RELATED ART DOCUMENT

Patent Document

• • [Patent Document 1] JP-A-2023-17519

DISCLOSURE OF THE INVENTION

Problem that the Invention is to Solve

In a case where a signal to be measured is fixed (the same power and the same modulation performance), the EVM deteriorates as noise in a measurement device is increased. Thus, high-reliability measurement requires sufficiently low noise in the measurement device.

The measurement device has a function of reducing the noise by setting an input level in accordance with a level of an input signal to attenuate the input signal. In the measurement device, the input signal is distorted unless the input level is set to be higher than the level of the input signal. However, the noise in the measurement device tends to increase as the input level is increased. In a case where the input level does not match the level of the input signal, an effect of reducing the noise is not sufficiently obtained.

In the 3rd Generation Partnership Project (3GPP) standard, the EVM of a symbol in a case where the level of the input signal changes is also to be measured.

In such a case, the input level is required to be set to a level of a high-level section of the input signal. However, in this case, the signal of a low-level section of the input signal is measured with a setting of the input level higher than the level. Thus, there is room for improvement for the noise in the measurement device in the low-level section of the input signal.

Therefore, an object of the present invention is to provide a measurement device capable of reducing noise during EVM measurement in a case where a level of an input signal changes, by changing an input level in accordance with the level of the input signal.
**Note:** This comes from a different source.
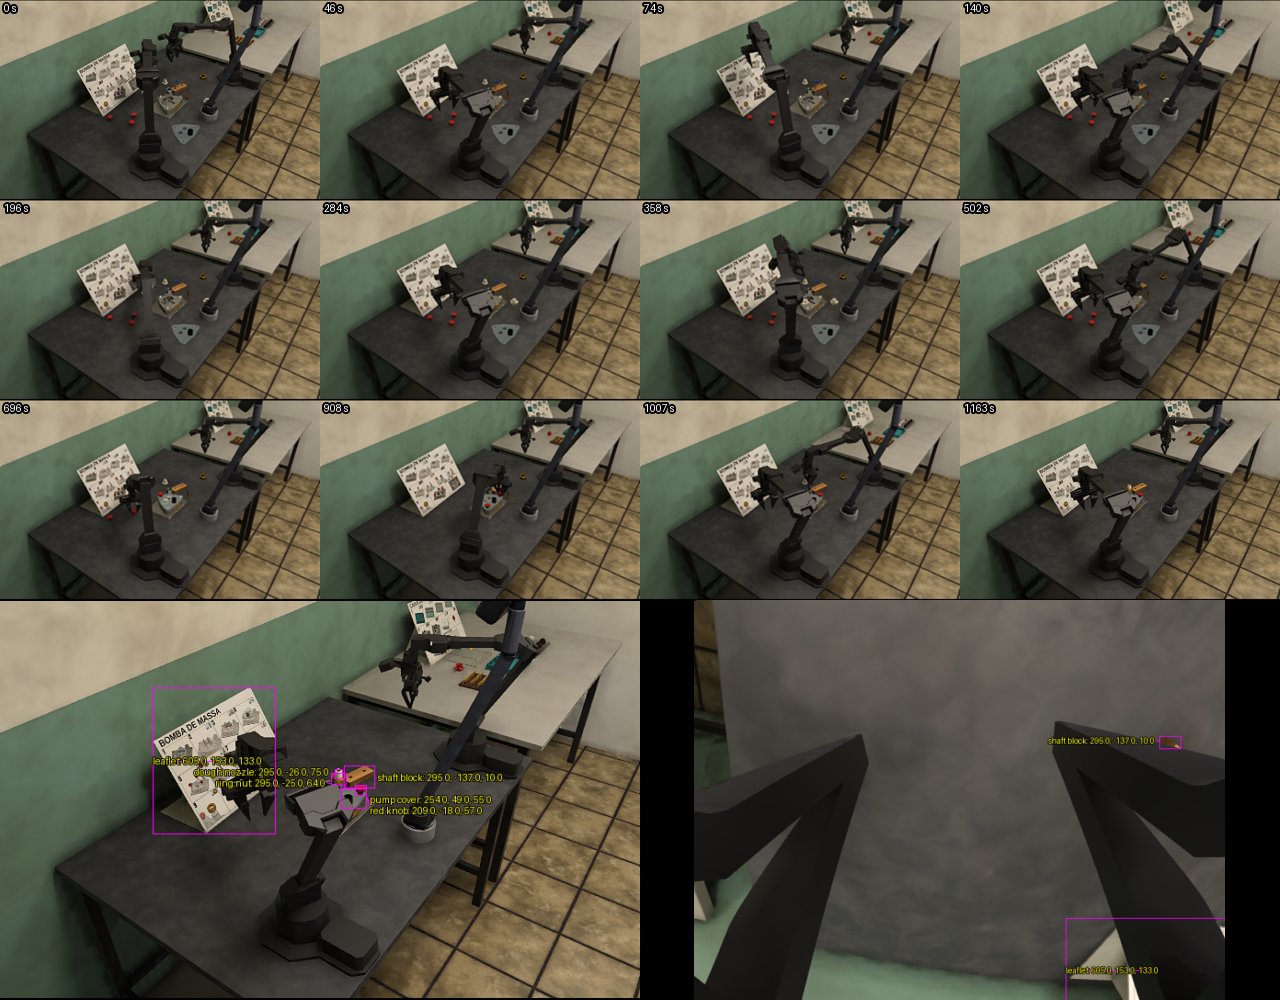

Means for Solving the Problem

A measurement device of the present invention includes at least one input port (31, 34), a variable attenuator corresponding to the input port (32, 35), and a control unit (7) that attenuates a signal input into the input port via the variable attenuator by an attenuation amount corresponding to a set input level, in which, in measuring an input signal that consists of a plurality of sections and that has different signal levels in each section, the control unit changes the input level in accordance with a section to be measured during measurement of each section.

According to this configuration, in measuring the input signal that consists of the plurality of sections and that has different signal levels in each section, the input level is changed in accordance with the section to be measured during measurement of each section. Thus, noise during EVM measurement in a case where the level of the input signal changes can be reduced.

A measurement device of the present invention includes at least two input ports (31, 34), variable attenuators corresponding to the input ports (32, 35), and a control unit (7) that attenuates a signal input into the input ports via the variable attenuators by an attenuation amount corresponding to a set input level, in which, in measuring an input signal that consists of a plurality of sections and that has different signal levels in each section, the input signal to be measured is distributed to all of the input ports, and the control unit sets an input level corresponding to each section in each input port and measures each section using an input signal of an input port for which the input level corresponding to each section is set.

According to this configuration, in measuring the input signal that consists of the plurality of sections and that has different signal levels in each section, the input signal to be measured is distributed to all of the input ports, the input level corresponding to each section is set in each input port, and each section is measured using the input signal of the input port for which the input level corresponding to each section is set. Thus, noise during EVM measurement in a case where the level of the input signal changes can be reduced.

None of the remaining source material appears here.